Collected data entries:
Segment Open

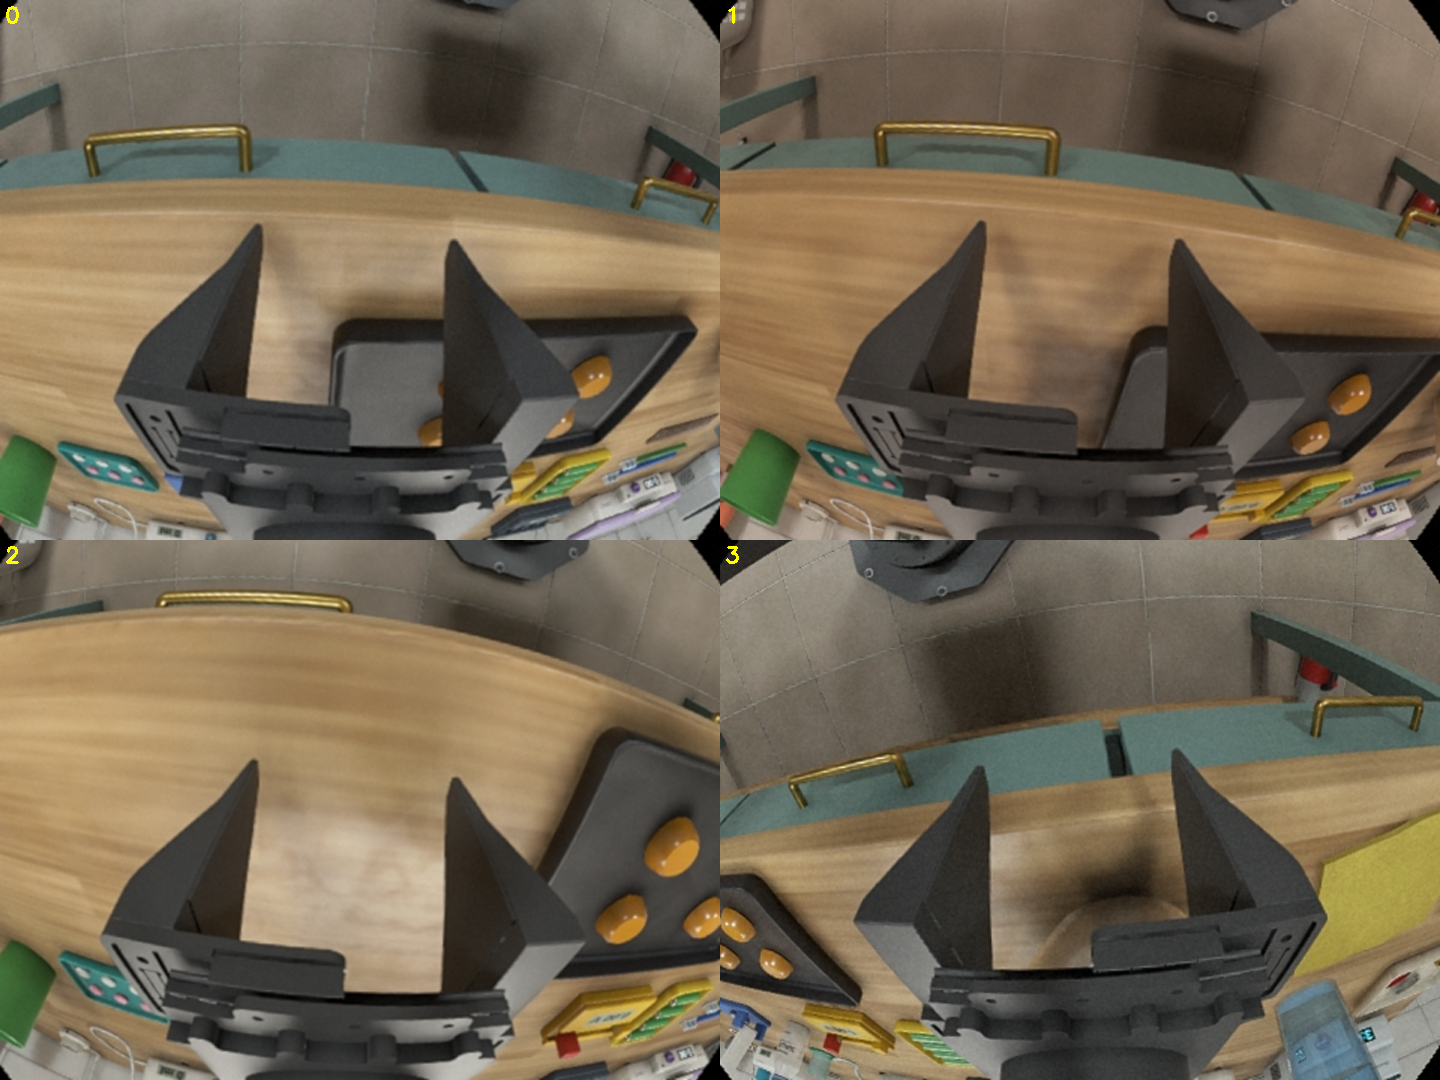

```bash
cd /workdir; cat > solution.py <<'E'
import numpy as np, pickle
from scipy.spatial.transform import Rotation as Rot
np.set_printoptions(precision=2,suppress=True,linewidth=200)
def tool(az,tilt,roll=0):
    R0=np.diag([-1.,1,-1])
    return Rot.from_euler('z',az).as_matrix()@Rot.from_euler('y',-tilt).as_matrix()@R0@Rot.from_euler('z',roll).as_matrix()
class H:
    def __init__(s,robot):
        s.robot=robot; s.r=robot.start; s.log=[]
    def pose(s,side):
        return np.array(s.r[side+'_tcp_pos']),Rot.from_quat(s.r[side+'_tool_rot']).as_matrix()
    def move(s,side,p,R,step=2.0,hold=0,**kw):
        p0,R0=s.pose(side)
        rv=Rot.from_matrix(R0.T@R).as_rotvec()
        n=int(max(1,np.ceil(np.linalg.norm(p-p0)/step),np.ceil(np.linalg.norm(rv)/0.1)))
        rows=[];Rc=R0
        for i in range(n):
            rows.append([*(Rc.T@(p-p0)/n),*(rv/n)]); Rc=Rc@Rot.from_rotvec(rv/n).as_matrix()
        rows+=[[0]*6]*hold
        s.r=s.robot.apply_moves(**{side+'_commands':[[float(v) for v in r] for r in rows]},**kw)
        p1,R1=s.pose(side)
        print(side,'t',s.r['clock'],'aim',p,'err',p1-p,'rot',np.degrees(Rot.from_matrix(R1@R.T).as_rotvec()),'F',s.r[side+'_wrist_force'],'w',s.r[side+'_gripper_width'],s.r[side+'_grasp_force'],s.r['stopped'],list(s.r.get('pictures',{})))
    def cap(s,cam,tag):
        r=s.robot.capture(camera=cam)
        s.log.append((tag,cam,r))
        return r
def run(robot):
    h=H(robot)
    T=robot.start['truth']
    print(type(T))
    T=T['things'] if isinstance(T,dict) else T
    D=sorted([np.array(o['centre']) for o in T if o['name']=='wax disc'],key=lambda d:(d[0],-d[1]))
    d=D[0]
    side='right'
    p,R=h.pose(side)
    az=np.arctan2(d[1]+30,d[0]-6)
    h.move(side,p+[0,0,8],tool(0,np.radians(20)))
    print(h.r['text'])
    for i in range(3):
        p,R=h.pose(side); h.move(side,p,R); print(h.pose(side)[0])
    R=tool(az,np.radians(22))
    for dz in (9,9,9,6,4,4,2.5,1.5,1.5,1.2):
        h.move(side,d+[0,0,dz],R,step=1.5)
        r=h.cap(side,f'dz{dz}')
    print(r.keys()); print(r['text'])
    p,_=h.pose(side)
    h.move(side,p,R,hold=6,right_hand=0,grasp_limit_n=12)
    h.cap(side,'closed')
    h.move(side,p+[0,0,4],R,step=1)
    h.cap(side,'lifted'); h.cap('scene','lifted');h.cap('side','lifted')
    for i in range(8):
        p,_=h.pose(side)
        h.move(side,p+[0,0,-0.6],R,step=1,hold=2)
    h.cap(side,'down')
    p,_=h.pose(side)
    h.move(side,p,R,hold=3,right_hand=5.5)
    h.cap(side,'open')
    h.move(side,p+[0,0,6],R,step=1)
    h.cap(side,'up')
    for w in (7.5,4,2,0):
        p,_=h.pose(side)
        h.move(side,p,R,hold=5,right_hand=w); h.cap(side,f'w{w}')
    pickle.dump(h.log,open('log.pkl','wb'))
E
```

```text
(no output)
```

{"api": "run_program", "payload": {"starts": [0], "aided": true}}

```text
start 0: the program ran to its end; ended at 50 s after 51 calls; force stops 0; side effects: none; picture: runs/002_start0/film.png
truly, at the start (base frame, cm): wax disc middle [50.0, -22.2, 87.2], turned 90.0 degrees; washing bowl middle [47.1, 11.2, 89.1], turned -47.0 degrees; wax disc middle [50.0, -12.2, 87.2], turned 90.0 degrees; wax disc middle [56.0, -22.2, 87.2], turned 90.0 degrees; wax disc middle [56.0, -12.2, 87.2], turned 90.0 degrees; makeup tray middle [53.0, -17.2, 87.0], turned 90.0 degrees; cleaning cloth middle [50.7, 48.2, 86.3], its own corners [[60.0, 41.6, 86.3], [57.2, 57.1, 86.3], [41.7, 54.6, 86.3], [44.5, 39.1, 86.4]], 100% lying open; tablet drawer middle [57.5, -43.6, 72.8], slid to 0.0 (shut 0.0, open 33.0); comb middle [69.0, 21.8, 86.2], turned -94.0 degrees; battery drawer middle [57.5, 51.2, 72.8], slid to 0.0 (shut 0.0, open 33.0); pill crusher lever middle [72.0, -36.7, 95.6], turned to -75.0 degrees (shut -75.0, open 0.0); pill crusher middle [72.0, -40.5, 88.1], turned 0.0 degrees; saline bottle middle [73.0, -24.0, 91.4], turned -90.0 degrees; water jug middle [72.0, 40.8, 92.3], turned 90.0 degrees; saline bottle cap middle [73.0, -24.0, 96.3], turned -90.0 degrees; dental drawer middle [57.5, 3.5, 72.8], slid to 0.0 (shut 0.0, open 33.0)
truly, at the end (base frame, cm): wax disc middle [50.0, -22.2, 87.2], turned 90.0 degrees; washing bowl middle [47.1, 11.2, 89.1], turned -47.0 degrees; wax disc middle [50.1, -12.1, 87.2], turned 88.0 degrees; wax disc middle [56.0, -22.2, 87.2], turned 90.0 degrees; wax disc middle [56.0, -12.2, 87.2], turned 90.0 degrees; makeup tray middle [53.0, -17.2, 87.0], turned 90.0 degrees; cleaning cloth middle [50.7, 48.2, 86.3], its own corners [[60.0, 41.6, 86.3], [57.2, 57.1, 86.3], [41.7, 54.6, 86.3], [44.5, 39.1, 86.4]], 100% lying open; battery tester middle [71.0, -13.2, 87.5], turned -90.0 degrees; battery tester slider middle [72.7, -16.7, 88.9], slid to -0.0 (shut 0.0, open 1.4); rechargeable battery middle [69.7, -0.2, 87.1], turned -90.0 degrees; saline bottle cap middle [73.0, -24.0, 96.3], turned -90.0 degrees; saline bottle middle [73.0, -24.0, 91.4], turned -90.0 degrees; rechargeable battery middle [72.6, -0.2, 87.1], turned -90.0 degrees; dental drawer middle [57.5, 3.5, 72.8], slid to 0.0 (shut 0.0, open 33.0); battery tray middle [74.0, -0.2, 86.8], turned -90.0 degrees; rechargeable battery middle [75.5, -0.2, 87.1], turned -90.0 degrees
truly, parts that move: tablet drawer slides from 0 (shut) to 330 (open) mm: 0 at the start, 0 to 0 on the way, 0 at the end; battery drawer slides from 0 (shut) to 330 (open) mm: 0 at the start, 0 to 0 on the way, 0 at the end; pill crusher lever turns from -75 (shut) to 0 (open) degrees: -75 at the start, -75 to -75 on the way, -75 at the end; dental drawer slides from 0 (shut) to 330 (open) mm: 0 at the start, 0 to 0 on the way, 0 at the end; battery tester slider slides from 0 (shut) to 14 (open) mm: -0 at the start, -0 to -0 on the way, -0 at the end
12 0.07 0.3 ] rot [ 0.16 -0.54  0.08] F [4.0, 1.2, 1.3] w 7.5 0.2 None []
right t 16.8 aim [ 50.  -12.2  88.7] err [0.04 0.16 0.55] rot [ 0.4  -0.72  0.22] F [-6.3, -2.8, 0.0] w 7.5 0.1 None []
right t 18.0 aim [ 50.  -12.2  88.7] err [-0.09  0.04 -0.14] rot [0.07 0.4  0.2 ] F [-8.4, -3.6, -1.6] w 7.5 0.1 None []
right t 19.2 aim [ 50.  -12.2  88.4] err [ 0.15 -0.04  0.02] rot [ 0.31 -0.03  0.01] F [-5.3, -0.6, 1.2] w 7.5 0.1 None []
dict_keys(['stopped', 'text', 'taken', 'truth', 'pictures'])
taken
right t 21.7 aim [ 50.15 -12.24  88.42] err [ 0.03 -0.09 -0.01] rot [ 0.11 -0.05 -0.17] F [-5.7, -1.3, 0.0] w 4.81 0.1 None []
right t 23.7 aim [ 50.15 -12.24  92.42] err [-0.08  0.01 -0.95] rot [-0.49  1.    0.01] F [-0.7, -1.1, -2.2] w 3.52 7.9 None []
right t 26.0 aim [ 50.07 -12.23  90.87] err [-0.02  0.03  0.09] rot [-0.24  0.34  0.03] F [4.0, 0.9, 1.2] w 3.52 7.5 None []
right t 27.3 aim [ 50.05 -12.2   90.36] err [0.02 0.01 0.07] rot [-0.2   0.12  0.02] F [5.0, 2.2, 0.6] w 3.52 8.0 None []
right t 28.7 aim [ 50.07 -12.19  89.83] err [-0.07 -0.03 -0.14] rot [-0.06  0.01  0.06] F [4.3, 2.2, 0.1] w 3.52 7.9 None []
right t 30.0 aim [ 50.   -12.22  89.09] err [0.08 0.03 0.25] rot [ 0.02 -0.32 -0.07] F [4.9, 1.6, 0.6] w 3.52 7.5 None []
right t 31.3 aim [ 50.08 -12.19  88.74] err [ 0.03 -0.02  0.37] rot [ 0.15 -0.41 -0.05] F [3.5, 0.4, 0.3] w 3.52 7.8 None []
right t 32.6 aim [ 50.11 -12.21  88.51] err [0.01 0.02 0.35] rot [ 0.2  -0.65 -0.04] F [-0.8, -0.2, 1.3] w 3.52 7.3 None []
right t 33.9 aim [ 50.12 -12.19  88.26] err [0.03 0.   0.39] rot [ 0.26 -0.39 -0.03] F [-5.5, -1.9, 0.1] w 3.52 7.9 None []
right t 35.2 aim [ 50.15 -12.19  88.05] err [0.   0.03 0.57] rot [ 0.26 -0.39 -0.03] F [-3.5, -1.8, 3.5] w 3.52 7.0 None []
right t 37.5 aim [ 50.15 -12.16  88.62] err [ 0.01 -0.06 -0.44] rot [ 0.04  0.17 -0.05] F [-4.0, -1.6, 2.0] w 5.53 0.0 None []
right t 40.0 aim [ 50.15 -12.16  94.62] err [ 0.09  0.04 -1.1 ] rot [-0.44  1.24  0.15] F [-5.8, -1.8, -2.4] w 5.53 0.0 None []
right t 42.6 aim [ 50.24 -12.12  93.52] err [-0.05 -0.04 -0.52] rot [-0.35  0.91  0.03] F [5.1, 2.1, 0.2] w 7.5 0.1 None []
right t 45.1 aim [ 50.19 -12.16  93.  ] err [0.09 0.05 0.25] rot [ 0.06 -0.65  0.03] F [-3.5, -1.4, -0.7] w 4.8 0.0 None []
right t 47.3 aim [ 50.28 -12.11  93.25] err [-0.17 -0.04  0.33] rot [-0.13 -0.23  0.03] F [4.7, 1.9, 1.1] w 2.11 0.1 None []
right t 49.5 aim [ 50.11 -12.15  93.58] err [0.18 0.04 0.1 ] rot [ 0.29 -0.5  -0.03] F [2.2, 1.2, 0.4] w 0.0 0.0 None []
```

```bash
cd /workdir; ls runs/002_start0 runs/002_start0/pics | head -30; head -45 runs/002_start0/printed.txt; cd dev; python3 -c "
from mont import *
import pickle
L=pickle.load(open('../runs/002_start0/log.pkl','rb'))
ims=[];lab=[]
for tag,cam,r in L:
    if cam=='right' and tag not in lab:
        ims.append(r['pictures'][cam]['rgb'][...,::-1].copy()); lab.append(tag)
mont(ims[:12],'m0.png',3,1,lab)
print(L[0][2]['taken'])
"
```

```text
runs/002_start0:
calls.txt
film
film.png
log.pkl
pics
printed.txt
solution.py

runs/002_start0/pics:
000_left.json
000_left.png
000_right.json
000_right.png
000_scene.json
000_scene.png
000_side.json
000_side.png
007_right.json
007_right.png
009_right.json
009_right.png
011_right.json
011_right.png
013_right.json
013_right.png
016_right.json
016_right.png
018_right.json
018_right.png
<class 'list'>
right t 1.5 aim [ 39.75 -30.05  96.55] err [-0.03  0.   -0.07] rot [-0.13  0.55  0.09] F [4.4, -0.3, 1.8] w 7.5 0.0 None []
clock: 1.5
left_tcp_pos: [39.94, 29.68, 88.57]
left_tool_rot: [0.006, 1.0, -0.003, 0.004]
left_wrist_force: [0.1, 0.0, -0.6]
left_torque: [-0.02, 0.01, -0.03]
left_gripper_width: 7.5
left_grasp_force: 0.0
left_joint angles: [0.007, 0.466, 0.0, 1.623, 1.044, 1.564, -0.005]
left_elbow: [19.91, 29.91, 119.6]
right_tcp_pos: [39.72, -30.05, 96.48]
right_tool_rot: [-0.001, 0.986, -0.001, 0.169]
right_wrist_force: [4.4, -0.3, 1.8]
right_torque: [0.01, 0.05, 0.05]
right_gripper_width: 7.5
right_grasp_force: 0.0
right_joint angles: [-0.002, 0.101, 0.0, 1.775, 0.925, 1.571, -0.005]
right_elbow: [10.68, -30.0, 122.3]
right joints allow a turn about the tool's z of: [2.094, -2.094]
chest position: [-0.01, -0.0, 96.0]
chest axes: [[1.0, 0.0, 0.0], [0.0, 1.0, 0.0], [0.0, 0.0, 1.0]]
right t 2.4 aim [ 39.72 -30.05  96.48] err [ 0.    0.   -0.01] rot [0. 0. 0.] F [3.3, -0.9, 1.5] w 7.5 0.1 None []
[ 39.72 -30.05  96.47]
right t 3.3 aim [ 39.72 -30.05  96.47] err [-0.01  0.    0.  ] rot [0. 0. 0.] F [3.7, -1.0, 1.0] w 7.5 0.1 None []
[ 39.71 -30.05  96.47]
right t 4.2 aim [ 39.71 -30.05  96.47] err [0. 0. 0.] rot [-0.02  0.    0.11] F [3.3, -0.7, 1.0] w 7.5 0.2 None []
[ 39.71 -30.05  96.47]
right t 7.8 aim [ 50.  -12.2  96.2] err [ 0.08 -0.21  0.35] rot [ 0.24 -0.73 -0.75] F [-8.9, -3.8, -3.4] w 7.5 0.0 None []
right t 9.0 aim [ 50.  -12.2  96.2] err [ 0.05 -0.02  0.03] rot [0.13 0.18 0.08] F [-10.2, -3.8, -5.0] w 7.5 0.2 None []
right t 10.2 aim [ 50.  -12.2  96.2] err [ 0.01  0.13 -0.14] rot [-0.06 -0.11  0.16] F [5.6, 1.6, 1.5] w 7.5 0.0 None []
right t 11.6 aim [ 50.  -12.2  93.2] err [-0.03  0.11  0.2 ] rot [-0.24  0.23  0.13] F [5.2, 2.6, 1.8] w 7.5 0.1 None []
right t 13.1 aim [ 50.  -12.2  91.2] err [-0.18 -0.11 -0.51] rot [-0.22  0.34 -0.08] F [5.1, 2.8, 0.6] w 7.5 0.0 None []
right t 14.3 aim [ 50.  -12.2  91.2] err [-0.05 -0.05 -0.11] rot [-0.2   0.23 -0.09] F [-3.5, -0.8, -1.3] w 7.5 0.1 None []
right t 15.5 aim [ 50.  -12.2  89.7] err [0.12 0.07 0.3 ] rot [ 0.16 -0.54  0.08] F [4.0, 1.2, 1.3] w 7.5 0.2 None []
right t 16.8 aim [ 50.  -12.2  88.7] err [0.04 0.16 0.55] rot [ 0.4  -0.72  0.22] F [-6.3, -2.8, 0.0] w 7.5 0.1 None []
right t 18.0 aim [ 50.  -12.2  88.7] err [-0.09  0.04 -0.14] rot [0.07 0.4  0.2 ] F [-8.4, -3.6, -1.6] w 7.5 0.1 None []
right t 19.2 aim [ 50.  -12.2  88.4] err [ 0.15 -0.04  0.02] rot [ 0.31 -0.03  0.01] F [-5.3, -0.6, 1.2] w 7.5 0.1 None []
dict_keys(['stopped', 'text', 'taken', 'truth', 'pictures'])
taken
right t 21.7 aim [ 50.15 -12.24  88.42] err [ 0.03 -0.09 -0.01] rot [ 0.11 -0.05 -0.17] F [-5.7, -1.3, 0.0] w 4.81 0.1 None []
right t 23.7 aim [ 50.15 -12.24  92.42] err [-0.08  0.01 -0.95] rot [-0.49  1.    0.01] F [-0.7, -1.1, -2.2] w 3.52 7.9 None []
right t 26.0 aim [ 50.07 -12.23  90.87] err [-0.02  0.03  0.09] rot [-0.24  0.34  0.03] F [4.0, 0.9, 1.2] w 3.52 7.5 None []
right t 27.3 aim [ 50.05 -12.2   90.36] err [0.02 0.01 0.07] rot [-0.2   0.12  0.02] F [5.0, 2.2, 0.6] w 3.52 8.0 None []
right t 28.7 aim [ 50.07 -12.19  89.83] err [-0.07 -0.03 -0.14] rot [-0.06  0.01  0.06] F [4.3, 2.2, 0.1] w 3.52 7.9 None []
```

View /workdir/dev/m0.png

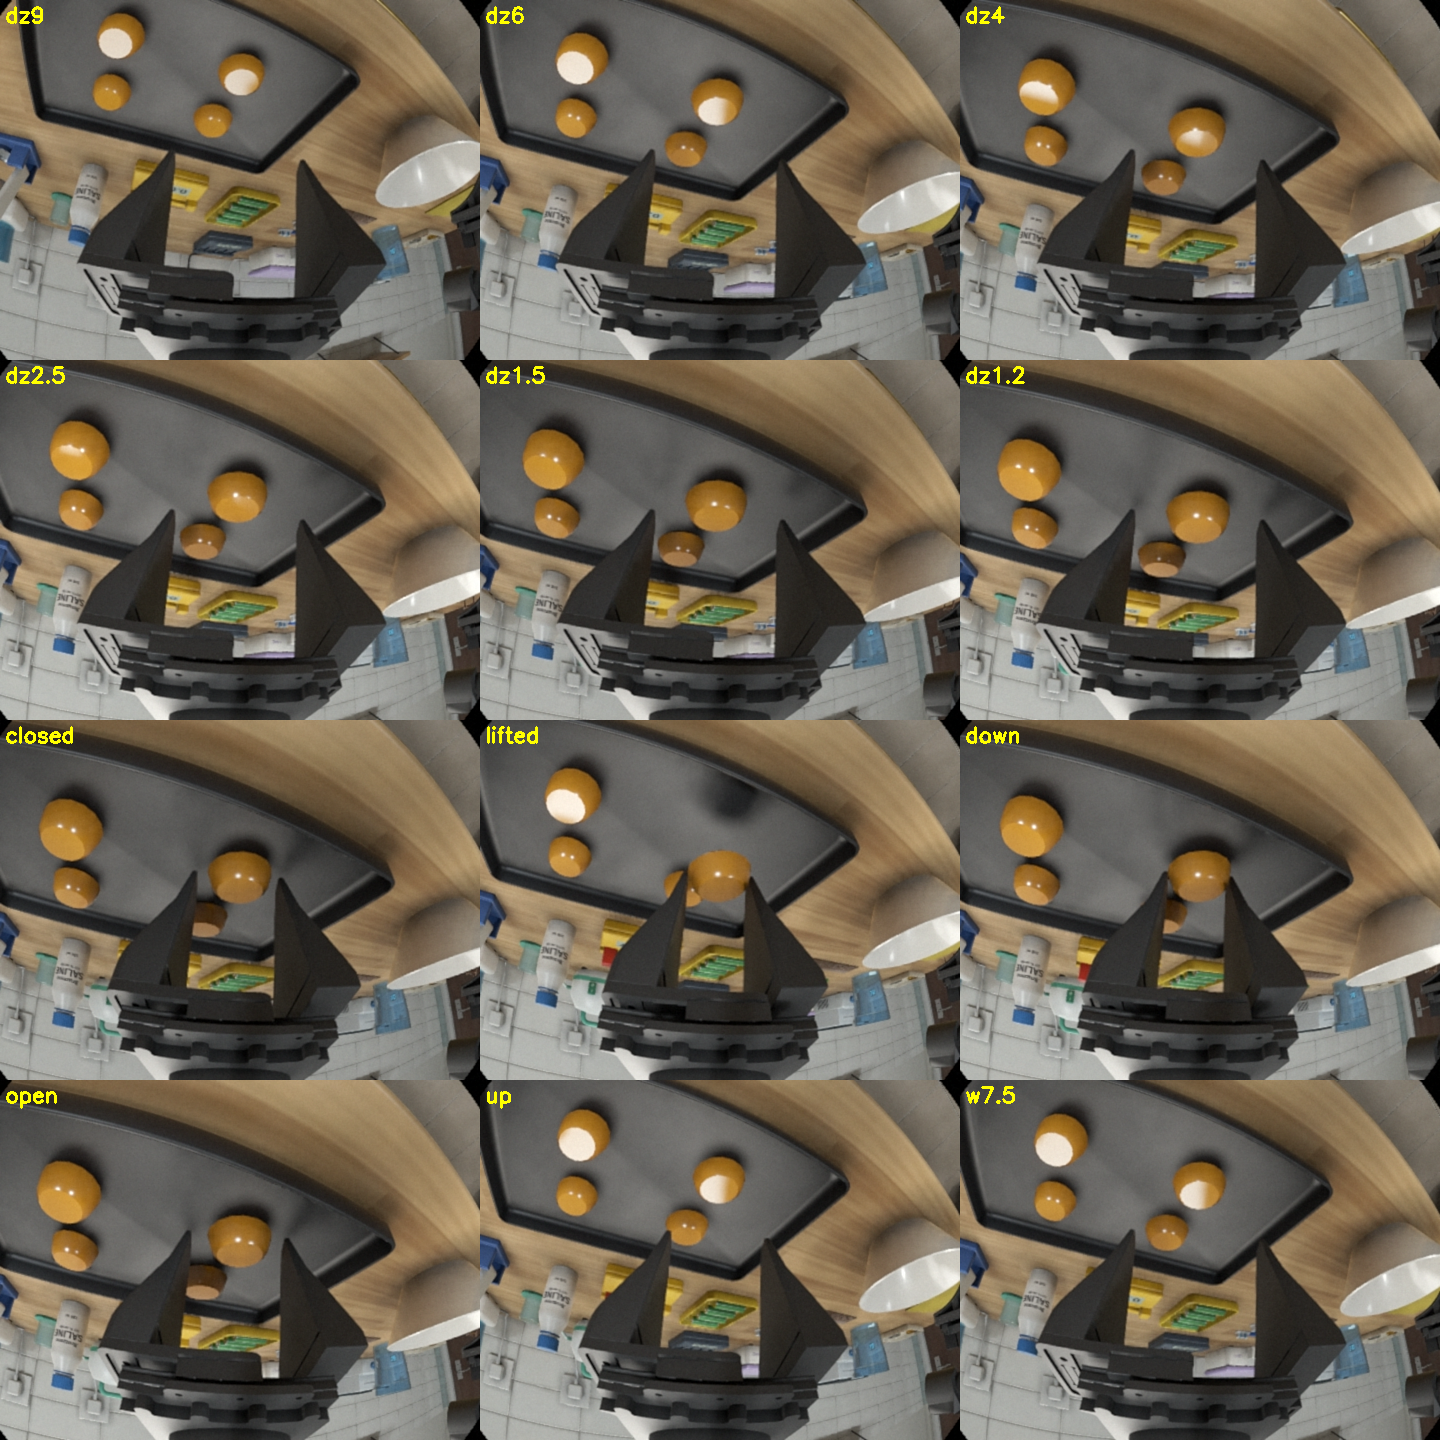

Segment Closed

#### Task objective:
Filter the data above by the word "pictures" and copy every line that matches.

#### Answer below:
        print(side,'t',s.r['clock'],'aim',p,'err',p1-p,'rot',np.degrees(Rot.from_matrix(R1@R.T).as_rotvec()),'F',s.r[side+'_wrist_force'],'w',s.r[side+'_gripper_width'],s.r[side+'_grasp_force'],s.r['stopped'],list(s.r.get('pictures',{})))
dict_keys(['stopped', 'text', 'taken', 'truth', 'pictures'])
        ims.append(r['pictures'][cam]['rgb'][...,::-1].copy()); lab.append(tag)
dict_keys(['stopped', 'text', 'taken', 'truth', 'pictures'])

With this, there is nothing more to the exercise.